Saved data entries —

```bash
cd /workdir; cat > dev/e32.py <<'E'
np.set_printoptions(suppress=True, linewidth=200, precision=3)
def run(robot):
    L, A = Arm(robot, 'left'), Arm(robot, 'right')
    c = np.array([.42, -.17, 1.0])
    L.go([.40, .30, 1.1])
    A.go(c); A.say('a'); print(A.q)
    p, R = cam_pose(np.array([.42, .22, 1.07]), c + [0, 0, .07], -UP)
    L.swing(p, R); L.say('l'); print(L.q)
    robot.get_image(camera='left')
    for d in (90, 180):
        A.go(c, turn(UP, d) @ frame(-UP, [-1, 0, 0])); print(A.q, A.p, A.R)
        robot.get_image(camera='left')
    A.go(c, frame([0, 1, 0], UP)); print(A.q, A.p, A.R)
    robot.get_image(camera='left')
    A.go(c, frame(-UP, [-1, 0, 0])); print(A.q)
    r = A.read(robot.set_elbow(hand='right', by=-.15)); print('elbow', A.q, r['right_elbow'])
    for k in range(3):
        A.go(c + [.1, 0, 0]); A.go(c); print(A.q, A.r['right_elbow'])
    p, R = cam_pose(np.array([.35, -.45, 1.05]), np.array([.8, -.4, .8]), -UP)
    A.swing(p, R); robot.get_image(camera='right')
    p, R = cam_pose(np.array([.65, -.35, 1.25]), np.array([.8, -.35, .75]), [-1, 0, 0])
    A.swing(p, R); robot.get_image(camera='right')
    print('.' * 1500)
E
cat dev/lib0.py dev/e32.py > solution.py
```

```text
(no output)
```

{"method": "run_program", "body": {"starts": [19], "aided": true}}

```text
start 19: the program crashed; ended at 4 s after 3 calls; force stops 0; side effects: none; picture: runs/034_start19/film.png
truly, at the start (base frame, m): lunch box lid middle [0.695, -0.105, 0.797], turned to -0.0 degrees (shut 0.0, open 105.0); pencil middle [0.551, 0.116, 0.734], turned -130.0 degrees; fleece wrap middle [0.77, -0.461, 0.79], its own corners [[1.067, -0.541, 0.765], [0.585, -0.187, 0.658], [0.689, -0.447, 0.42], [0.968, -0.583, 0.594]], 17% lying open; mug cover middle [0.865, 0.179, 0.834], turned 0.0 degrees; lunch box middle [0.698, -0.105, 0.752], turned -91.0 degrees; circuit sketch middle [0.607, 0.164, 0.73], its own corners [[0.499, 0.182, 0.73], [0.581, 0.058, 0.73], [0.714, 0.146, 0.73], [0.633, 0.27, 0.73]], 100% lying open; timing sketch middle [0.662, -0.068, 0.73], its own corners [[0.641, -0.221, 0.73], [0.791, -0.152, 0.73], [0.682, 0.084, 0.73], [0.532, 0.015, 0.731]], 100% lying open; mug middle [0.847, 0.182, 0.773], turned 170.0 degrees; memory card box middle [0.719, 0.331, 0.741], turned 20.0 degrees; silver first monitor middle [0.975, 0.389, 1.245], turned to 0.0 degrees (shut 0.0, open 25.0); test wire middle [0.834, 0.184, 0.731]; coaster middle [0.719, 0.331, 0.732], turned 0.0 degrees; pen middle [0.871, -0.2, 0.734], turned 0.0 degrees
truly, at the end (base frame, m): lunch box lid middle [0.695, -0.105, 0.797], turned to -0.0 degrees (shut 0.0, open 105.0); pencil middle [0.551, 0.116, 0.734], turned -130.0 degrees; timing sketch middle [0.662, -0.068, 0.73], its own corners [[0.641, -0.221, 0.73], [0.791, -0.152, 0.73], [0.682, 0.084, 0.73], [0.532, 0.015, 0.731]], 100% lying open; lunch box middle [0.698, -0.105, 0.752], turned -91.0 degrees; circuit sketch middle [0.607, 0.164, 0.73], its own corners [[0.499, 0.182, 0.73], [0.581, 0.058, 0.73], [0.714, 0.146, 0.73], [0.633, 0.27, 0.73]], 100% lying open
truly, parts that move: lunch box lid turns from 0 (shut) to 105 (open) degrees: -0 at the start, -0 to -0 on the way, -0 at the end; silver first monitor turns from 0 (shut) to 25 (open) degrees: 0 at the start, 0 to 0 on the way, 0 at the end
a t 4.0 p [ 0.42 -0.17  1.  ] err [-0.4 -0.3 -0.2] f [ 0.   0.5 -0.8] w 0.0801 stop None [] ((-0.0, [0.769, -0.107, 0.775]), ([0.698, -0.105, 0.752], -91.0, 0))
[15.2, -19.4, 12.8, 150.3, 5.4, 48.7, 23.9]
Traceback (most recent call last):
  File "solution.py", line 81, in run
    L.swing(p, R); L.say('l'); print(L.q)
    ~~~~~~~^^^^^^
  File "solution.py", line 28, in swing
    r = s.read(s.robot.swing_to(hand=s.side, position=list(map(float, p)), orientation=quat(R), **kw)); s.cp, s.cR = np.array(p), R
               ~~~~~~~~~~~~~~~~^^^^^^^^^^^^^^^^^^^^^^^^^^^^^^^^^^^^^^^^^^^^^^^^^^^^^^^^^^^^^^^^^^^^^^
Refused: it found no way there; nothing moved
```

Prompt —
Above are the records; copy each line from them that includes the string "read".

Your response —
    r = A.read(robot.set_elbow(hand='right', by=-.15)); print('elbow', A.q, r['right_elbow'])
    r = s.read(s.robot.swing_to(hand=s.side, position=list(map(float, p)), orientation=quat(R), **kw)); s.cp, s.cR = np.array(p), R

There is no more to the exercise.